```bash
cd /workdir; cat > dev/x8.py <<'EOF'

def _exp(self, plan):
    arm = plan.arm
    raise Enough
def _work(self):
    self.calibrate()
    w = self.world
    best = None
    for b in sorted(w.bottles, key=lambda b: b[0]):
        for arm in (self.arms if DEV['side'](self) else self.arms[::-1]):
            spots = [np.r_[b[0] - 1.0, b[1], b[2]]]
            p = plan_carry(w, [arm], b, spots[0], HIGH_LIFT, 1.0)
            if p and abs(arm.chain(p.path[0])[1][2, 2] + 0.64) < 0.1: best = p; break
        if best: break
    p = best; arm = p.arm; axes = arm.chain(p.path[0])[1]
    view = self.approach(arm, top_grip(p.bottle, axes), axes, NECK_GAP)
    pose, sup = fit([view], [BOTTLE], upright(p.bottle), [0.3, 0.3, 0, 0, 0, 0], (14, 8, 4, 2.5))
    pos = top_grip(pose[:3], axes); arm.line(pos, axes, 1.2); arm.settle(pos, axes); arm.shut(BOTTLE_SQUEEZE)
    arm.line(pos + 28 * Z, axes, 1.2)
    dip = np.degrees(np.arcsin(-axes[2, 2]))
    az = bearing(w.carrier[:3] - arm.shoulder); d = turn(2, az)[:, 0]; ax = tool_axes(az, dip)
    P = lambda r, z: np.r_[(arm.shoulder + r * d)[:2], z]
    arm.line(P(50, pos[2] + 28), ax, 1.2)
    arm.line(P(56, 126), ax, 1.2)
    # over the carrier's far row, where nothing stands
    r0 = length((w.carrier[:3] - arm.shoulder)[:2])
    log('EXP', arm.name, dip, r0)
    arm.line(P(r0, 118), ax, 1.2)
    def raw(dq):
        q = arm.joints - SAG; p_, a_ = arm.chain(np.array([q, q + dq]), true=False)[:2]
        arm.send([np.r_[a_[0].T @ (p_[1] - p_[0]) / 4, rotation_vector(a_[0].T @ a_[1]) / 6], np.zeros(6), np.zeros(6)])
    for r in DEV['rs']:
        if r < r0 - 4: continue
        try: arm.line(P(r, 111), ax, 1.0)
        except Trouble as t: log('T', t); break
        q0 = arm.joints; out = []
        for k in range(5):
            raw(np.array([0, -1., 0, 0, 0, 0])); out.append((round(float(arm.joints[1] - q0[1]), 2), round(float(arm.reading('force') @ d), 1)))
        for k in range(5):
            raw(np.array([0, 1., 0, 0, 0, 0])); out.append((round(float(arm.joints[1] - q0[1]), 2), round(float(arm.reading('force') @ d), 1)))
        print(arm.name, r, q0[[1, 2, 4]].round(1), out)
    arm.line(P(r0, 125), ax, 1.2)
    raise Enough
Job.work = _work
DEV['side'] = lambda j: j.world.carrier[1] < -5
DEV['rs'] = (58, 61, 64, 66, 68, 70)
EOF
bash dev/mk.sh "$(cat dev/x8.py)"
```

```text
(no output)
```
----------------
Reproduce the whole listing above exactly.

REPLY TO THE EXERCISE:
```bash
cd /workdir; cat > dev/x8.py <<'EOF'

def _exp(self, plan):
    arm = plan.arm
    raise Enough
def _work(self):
    self.calibrate()
    w = self.world
    best = None
    for b in sorted(w.bottles, key=lambda b: b[0]):
        for arm in (self.arms if DEV['side'](self) else self.arms[::-1]):
            spots = [np.r_[b[0] - 1.0, b[1], b[2]]]
            p = plan_carry(w, [arm], b, spots[0], HIGH_LIFT, 1.0)
            if p and abs(arm.chain(p.path[0])[1][2, 2] + 0.64) < 0.1: best = p; break
        if best: break
    p = best; arm = p.arm; axes = arm.chain(p.path[0])[1]
    view = self.approach(arm, top_grip(p.bottle, axes), axes, NECK_GAP)
    pose, sup = fit([view], [BOTTLE], upright(p.bottle), [0.3, 0.3, 0, 0, 0, 0], (14, 8, 4, 2.5))
    pos = top_grip(pose[:3], axes); arm.line(pos, axes, 1.2); arm.settle(pos, axes); arm.shut(BOTTLE_SQUEEZE)
    arm.line(pos + 28 * Z, axes, 1.2)
    dip = np.degrees(np.arcsin(-axes[2, 2]))
    az = bearing(w.carrier[:3] - arm.shoulder); d = turn(2, az)[:, 0]; ax = tool_axes(az, dip)
    P = lambda r, z: np.r_[(arm.shoulder + r * d)[:2], z]
    arm.line(P(50, pos[2] + 28), ax, 1.2)
    arm.line(P(56, 126), ax, 1.2)
    # over the carrier's far row, where nothing stands
    r0 = length((w.carrier[:3] - arm.shoulder)[:2])
    log('EXP', arm.name, dip, r0)
    arm.line(P(r0, 118), ax, 1.2)
    def raw(dq):
        q = arm.joints - SAG; p_, a_ = arm.chain(np.array([q, q + dq]), true=False)[:2]
        arm.send([np.r_[a_[0].T @ (p_[1] - p_[0]) / 4, rotation_vector(a_[0].T @ a_[1]) / 6], np.zeros(6), np.zeros(6)])
    for r in DEV['rs']:
        if r < r0 - 4: continue
        try: arm.line(P(r, 111), ax, 1.0)
        except Trouble as t: log('T', t); break
        q0 = arm.joints; out = []
        for k in range(5):
            raw(np.array([0, -1., 0, 0, 0, 0])); out.append((round(float(arm.joints[1] - q0[1]), 2), round(float(arm.reading('force') @ d), 1)))
        for k in range(5):
            raw(np.array([0, 1., 0, 0, 0, 0])); out.append((round(float(arm.joints[1] - q0[1]), 2), round(float(arm.reading('force') @ d), 1)))
        print(arm.name, r, q0[[1, 2, 4]].round(1), out)
    arm.line(P(r0, 125), ax, 1.2)
    raise Enough
Job.work = _work
DEV['side'] = lambda j: j.world.carrier[1] < -5
DEV['rs'] = (58, 61, 64, 66, 68, 70)
EOF
bash dev/mk.sh "$(cat dev/x8.py)"
```

```text
(no output)
```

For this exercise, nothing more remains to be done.